CHANG: So what’s the response from Twitter?

BOND: Well, the company’s board chair, Bret Taylor, tweeted almost right away that Twitter is committed to closing the deal on the terms and at the price agreed and that it is going to take Musk to court to do so. And legal experts I spoke with say Twitter has a strong case. The legal agreement Musk signed says Twitter can take Musk to court – they can sue him to try to force him to complete the deal as long as his financing is in place. There’s also a provision in this agreement calling for Musk to pay a billion-dollar breakup fee…

CHANG: (Laughter).

BOND: …To Twitter if he walks away, you know, without a very sort of limited amount of reasons. But the experts I spoke to said, look, he could be on the hook for a lot more money if a court finds that actually he’s the one that’s breached the obligations…

CHANG: Yeah.

BOND: …In this agreement.

CHANG: Yeah. OK. So legally speaking, it sounds like Twitter has a good case. But what does this kind of news do to the company?

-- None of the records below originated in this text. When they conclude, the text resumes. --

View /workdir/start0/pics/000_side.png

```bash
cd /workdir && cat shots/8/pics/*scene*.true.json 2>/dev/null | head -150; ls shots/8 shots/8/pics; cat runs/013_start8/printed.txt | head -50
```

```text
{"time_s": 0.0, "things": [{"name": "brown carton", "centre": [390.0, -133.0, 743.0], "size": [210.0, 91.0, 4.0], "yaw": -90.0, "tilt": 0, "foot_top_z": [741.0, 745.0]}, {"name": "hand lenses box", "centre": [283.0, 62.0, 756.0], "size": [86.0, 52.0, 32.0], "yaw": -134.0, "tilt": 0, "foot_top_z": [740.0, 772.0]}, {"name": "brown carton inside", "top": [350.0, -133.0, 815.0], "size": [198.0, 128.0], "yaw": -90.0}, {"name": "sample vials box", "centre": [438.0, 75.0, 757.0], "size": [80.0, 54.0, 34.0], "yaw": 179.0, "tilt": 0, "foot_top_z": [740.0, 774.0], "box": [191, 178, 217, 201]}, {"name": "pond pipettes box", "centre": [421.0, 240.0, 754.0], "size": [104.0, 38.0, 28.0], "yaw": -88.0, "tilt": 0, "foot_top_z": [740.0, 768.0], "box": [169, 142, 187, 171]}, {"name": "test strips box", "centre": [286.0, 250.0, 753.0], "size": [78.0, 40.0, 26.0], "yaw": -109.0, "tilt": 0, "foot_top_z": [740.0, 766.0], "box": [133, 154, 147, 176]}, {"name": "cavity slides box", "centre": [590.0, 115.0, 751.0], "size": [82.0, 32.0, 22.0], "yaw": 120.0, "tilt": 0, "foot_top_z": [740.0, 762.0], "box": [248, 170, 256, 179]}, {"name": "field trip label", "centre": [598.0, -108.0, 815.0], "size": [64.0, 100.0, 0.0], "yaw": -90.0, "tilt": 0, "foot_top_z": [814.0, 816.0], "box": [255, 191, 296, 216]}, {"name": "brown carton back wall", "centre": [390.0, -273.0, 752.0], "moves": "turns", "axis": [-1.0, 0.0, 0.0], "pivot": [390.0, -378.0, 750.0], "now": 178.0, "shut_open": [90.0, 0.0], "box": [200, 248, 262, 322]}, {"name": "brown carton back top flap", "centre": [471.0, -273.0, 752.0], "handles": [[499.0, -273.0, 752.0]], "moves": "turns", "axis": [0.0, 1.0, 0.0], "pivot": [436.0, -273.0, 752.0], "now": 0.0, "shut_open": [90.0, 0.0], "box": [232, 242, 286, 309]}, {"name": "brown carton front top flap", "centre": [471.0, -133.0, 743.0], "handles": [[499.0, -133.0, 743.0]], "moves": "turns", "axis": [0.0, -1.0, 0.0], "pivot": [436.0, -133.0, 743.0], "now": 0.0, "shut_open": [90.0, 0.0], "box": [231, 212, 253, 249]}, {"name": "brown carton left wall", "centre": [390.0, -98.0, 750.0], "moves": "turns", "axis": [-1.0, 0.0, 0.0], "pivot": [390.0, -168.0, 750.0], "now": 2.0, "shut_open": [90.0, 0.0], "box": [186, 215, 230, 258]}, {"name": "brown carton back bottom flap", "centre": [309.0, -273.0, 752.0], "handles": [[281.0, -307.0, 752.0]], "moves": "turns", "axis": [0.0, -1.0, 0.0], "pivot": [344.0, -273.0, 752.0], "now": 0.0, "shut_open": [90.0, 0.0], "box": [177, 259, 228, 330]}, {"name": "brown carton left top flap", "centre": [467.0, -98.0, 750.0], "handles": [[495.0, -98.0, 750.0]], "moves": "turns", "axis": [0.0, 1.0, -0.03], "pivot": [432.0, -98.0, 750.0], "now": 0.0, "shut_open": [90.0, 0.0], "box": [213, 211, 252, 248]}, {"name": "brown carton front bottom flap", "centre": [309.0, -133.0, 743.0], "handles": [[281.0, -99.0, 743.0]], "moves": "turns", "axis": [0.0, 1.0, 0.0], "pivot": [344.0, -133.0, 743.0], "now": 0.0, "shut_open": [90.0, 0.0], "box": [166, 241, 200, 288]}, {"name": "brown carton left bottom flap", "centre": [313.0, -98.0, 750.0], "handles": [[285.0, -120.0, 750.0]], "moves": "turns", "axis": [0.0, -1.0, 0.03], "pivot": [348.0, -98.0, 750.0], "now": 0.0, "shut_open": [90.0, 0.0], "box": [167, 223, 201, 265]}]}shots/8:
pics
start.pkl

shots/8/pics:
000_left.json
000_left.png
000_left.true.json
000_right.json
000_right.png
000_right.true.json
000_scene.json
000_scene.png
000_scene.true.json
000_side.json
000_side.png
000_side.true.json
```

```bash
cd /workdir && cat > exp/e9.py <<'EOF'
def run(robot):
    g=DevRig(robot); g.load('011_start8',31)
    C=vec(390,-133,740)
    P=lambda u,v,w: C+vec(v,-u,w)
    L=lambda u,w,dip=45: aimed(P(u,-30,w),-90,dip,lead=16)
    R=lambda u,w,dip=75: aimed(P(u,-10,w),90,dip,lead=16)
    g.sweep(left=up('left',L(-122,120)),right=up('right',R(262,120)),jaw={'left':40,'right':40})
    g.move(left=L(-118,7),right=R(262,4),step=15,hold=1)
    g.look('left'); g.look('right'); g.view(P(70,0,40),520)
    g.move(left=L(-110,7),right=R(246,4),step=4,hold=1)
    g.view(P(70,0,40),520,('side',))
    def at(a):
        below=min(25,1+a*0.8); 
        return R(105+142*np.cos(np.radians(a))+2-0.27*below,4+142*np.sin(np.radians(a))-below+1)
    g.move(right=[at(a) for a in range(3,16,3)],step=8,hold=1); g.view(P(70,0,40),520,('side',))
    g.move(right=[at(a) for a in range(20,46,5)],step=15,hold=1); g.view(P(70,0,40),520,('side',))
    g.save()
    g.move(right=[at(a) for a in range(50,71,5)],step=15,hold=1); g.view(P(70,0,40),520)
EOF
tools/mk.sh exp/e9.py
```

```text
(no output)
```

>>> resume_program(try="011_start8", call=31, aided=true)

BOND: Yeah. I mean, it is going to be a protracted battle if it does go to court. It would go to court in Delaware. And, you know, that’s just going to create a lot of uncertainty for the company and for employees who are already feeling very uncertain. You know, there’s this big cloud hanging over with this – all of the antics around this deal, all of the uncertainty. You know, there’s a hiring freeze in place. There are spending cuts. The CEO has already shaken up the top ranks. Employees are leaving. And I think a lengthy, protracted, expensive legal battle – even if Twitter prevails – you know, might leave the company even more damaged than it was to begin with. And so there are some real questions here about, you know, whether or not Musk ends up owning the company, what is the state Twitter is left in after this entire saga concludes?

CHANG: Yeah. That is NPR’s Shannon Bond. Thank you so much, Shannon.